I lampeggianti delle volanti illuminavano il posto, e in quel momento vidi venirmi in contro Salina.
"E meno male che le avevo proibito di azzardare qualsiasi iniziativa."
"Ha ragione, ma il killer delle donne mi ha portato nel covo e ho dovuto seguirlo."
"Come l'ha capito?"
"La telefonata. Quando mi ha chiamata ha detto che l'angelo custode era tornato", feci una pausa. "Quando siamo venuti alla palazzina intercettata, questa notte, in lontananza ho visto l'insegna del magazzino e ho collegato le due cose."
"Ovviamente quando le ho detto che mi dispiaceva di doverla tagliare fuori, lei aveva già capito il collegamento."
"Diciamo che stavo valutando l'idea."
"Ecco perché non ha replicato."
Non risposi, e lui continuò.
"Poteva essere pericoloso."
"Lo è stato", annuii. "Ma poi ho pensato a cosa poteva star vivendo quella bambina, e ho dovuto venir meno al nostro patto."
Aveva capito la natura del mio gesto, glielo leggevo negli occhi.
A quel punto disse: "È stato identificato come Fabio Delavere."
Aggrottai il mento e scossi il capo. "Mai sentito."
"Mente malata dall'età di undici anni, a quanto sembra. Problemi con la madre e con le donne. In centrale potremmo saperne di più."
Io annuii. "Avrei voglia di vedere la faccia di quello stronzo del vicequestore, ma credo che me la risparmierò. Io mi fermo qua."
Lui sorrise.
"Quando ha saputo che il killer delle donne era effettivamente l'autore degli omicidi è diventato ancora più stronzo di quanto già non lo sia."
"È difficile immaginarlo."
"Ha fatto una scenata e poi si è chiuso in ufficio."
"Spero per voi e per le indagini che arrivi presto un nuovo vicequestore."
"Già."
Lasciò trascorrere qualche secondo. Poi domandò: "Allora che fa, ci ha ripensato?"
"Riguardo a rientrare in polizia?"
Lui annuì.
"Gliel'ho detto. Io mi fermo qua", feci una pausa. Dopo stasera ho capito che con tutto questo non c'entro più nulla."
"Ha salvato quella bambina. Le pare poco?"
"No", scossi il capo e per un attimo fissai un altro punto. Poi tornai con lo sguardo su Salina. "Salvare una vita non è mai qualcosa da poco, ma quello che stavo cercando con questo caso non era un tentativo di rientrare in polizia. Sentivo in qualche modo il bisogno di smettere di avere paura. Non volevo più avere paura."

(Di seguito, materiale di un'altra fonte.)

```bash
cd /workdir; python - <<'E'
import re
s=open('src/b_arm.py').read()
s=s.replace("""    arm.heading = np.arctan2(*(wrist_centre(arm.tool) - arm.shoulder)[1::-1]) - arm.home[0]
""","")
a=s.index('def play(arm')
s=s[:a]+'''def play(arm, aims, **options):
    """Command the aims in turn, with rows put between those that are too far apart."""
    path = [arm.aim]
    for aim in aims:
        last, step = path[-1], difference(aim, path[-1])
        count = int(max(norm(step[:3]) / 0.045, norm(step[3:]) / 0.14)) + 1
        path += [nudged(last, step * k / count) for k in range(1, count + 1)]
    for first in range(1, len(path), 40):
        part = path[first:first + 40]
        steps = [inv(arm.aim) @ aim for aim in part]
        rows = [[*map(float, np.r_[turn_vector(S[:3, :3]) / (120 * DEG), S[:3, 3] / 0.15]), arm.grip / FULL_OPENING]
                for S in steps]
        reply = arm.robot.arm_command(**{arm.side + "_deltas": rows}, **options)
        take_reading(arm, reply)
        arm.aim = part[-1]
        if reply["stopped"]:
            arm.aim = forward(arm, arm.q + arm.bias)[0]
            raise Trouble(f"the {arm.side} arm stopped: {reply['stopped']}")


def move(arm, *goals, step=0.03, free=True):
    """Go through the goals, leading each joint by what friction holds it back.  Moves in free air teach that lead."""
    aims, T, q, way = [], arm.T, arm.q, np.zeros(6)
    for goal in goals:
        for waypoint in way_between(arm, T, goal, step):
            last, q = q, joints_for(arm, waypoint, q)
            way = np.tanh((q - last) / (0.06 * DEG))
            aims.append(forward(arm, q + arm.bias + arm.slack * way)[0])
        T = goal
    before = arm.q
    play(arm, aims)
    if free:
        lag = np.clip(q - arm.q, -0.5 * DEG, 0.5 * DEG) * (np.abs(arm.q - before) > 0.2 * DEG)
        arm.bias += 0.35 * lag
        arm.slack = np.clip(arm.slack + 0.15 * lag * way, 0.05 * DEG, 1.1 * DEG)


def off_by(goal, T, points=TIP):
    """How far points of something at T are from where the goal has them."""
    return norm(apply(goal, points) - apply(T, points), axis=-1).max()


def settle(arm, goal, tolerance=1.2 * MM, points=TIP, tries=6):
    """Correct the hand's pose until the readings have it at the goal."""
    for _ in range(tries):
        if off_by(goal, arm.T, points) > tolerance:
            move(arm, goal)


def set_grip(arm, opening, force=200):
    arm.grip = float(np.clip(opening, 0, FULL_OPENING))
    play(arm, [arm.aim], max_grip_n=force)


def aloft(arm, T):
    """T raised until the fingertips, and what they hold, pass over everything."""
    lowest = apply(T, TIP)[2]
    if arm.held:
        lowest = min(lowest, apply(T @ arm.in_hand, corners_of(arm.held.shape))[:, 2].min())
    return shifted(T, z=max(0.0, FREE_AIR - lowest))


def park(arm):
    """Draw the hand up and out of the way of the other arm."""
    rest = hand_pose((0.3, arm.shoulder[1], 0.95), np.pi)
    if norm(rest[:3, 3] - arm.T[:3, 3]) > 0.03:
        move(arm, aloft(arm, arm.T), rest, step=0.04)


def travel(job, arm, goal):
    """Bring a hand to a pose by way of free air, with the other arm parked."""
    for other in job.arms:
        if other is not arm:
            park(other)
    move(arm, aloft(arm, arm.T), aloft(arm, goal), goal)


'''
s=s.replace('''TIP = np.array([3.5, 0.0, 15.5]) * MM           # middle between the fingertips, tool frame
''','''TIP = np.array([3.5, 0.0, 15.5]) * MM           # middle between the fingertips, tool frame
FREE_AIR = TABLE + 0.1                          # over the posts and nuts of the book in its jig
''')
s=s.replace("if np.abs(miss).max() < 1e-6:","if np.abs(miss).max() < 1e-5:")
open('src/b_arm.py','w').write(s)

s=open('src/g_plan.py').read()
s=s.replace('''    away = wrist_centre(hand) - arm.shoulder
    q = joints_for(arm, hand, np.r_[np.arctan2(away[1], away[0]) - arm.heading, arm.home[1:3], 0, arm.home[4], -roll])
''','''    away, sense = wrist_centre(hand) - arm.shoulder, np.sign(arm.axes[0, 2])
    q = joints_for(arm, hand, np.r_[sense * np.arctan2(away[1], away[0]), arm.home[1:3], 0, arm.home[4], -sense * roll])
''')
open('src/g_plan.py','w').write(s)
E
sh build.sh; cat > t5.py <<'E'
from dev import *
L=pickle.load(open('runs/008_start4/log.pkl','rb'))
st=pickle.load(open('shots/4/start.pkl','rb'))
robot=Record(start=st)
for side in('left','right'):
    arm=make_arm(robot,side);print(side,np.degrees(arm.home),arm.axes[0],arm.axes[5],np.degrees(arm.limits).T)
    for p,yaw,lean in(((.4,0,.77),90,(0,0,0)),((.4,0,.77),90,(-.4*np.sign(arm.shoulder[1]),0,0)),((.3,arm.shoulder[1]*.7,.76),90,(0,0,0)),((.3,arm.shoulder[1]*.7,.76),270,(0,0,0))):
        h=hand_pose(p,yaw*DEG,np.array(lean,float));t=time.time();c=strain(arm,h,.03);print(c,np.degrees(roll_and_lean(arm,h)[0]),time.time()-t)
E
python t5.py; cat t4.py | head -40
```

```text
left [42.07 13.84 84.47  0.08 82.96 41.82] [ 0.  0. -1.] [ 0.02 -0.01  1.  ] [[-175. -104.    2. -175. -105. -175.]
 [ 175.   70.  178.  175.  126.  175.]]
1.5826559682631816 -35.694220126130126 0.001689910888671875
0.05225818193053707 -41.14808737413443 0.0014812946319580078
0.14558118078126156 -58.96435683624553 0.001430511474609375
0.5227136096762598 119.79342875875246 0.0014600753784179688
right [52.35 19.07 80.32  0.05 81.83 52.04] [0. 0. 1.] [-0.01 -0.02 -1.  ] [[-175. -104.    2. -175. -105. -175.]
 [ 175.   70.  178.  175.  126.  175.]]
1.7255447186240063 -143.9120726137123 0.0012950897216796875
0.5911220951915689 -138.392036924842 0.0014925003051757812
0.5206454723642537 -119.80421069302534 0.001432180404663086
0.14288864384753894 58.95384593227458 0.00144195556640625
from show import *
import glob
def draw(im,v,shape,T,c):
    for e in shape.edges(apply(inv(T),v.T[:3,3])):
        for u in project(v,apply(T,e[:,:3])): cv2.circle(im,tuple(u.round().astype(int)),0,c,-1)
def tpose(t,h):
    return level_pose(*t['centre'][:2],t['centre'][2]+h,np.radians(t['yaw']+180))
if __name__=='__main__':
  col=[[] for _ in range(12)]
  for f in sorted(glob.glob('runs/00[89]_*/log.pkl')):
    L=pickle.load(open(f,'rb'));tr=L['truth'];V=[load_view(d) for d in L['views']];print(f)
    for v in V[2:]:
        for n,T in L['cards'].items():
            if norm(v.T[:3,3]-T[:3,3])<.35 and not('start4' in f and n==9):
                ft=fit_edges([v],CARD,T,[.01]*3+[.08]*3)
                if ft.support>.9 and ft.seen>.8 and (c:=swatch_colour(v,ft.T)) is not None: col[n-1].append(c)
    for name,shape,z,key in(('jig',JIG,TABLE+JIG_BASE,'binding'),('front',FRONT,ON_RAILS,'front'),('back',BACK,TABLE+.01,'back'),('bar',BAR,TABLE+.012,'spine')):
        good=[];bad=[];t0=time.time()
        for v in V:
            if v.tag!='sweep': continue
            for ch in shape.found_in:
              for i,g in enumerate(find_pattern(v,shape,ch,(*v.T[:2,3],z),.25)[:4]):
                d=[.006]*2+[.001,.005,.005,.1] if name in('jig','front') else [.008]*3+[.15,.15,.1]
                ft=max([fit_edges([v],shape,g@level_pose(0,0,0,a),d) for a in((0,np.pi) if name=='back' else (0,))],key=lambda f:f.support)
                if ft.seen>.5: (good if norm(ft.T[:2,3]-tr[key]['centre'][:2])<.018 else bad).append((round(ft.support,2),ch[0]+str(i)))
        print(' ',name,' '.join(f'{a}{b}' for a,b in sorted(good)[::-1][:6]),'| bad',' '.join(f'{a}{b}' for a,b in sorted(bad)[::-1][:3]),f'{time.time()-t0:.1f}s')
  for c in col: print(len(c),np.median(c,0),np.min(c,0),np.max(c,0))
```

"E se adesso non ha più paura perché non tentare di essere reintegrata?"
Scossi il capo.
"Dopo che si vedono certe cose la mente ha bisogno di riposo. Adesso sento di appartenere a qualcos'altro", conclusi.
"E a cosa?"
Inclinai il capo e feci per riflettere. "Non lo so. Quando lo scopro glielo dico."
Lui rise ed io sorrisi appena. Poi feci per andarmene, ma la voce di Salina mi costrinse a bloccarmi.
"Ah, a proposito..."
Mi voltai e lui disse: "Se dovesse ripensarci, lei sa dove trovarmi."
Alzai una mano.
Infine mi allontanai, lasciandomi alle spalle, volanti, lampeggianti, scientifica, polizia e cadaveri: quel mondo che per anni era stato per me come una seconda casa, e che adesso era rimasto indietro una volta per tutte.